Subsec. (f)(12)(B)(v), (vi). Pub. L. 109-135, Sec. 403(gg),
added clauses (v) and (vi).
Subsec. (e)(3)(C)-(D). Pub. L. 109-73, Sec. 305(a),
redesignated subpar. (C) as subpar. (D) and added subpar. (C).
Subsec. (e)(3)(D)-(E). Pub. L. 109-73, Sec. 306(a),
redesignated subpar. (D), as redesignated by P.L. 109-73, Sec. 305(a),
as subpar. (E) and added subpar. (D).
2004--Subsec. (e)(1)(B)(i)-(iii). Pub. L. 108-357, Sec. 882(a),
amended subpar. (B) by striking “or” at the end of clause (i); by
substituting “or” for the period at the end of clause (ii); and by
adding clause (iii).
Subsec. (f)(10)(A). Pub. L. 108-357, Sec. 413(c)(30),
amended subpar. (A) by striking “556(b)(2)”.
Subsec. (f)(11). Pub. L. 108-357, Sec. 883(a),
amended subsec. (f) by adding par. (11).
Subsec. (f)(11)(A)(ii)(I). Pub. L. 108-357, Sec. 882(d),
amended subclause (I) by inserting “subsection (e)(1)(B)(iii) or"
before “section 1221(a)(1)”.
Subsec. (f)(12). Pub. L. 108-357, Sec. 884(a),
amended subsec. (f) by adding par. (12).
Subsec. (m)-(n). Pub. L. 108-357, Sec. 882(b),
redesignated subsec. (m) as subsec. (n) and added subsec. (m).

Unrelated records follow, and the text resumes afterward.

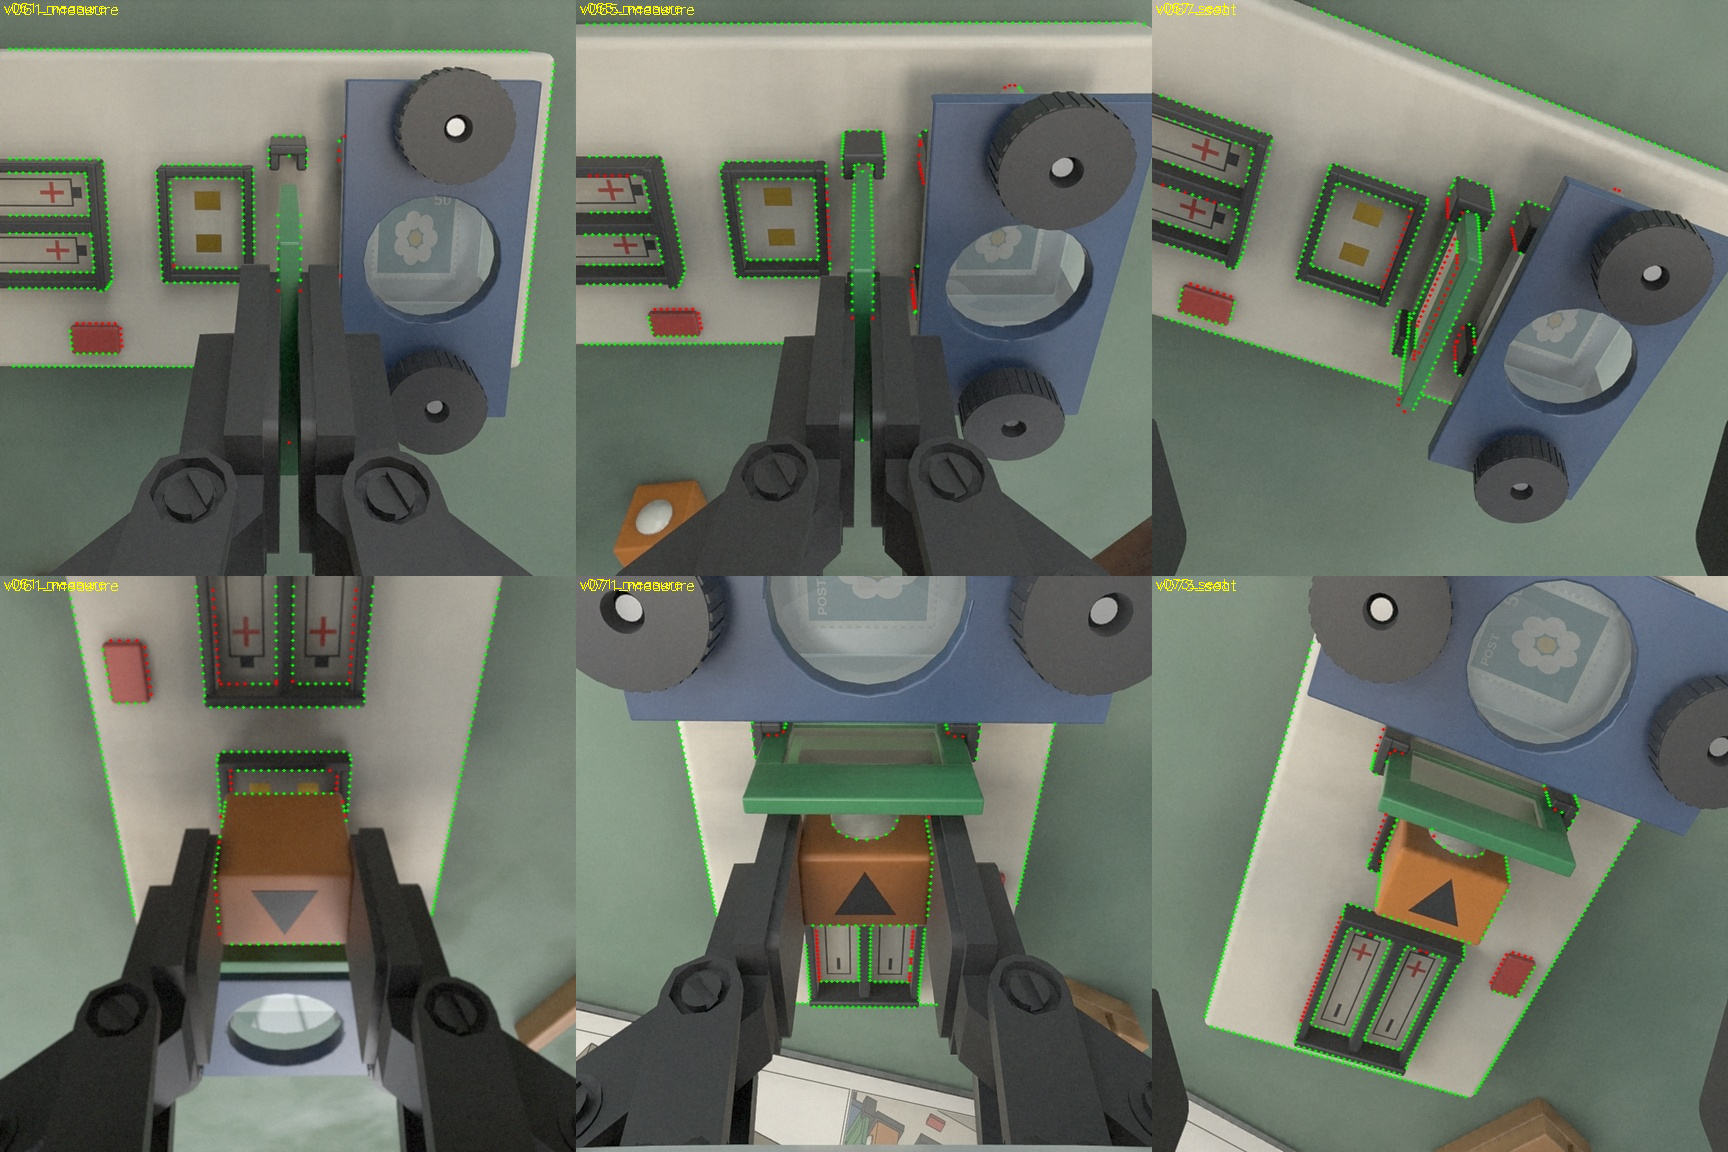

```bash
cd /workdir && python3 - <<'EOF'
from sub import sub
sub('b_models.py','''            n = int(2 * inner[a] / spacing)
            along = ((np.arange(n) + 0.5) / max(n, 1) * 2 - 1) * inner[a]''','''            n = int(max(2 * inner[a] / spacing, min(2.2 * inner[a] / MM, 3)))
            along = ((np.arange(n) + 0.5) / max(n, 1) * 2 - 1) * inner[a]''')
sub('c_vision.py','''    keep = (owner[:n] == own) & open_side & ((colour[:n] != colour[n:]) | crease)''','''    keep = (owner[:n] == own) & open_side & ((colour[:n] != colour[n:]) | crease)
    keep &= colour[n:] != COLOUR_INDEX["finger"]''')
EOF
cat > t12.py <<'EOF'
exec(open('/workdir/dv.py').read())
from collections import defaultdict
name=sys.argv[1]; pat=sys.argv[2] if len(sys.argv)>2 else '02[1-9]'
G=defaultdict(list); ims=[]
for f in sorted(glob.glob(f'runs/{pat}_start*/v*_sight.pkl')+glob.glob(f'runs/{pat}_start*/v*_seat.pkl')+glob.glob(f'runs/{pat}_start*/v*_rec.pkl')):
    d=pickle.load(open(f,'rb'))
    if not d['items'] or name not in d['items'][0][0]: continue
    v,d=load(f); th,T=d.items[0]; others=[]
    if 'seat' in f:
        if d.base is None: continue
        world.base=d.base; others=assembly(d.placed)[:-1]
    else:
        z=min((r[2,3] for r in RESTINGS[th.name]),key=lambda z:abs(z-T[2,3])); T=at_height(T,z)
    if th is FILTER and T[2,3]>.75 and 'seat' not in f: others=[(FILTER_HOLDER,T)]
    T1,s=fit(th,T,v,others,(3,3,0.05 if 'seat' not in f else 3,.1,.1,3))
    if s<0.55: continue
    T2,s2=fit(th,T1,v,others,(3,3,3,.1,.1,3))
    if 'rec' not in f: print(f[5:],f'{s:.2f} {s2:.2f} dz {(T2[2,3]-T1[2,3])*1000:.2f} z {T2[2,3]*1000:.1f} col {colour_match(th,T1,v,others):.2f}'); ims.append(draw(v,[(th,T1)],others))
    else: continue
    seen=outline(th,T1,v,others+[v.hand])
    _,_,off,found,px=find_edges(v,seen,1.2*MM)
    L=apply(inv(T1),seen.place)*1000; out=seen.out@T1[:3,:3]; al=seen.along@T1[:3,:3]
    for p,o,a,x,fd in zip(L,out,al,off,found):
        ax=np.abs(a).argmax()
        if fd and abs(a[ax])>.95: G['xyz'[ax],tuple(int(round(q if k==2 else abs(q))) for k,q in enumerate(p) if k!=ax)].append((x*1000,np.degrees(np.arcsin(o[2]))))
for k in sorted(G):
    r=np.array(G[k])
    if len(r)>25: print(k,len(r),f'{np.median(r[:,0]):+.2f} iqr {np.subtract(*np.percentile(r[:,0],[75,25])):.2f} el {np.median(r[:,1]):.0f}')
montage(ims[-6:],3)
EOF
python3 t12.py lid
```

Subsec. (n)-(o). Pub. L. 108-357, Sec. 335(a),
redesignated subsec. (n) (as previously redesignated) as subsec. (o)
and added subsec. (n).
Subsec. (e)(6)(G). Pub. L. 108-311, Sec. 306(a),
amended subpar. (G) by substituting “2005” for “2003”. Subsec. (g)(1). Pub. L. 108-311, Sec. 207(15),
amended par. (1) by inserting “(determined without regard to subsections
(b)(1), (b)(2), and (d)(1)(B) thereof)” after “section 152”.
Subsec. (g)(3). Pub. L. 108-311, Sec. 207(16),
amended par. (3) by substituting “subparagraphs (A) through (G) of
section 152(d)(2)” for “paragraphs (1) through (8) of section 152(a)”.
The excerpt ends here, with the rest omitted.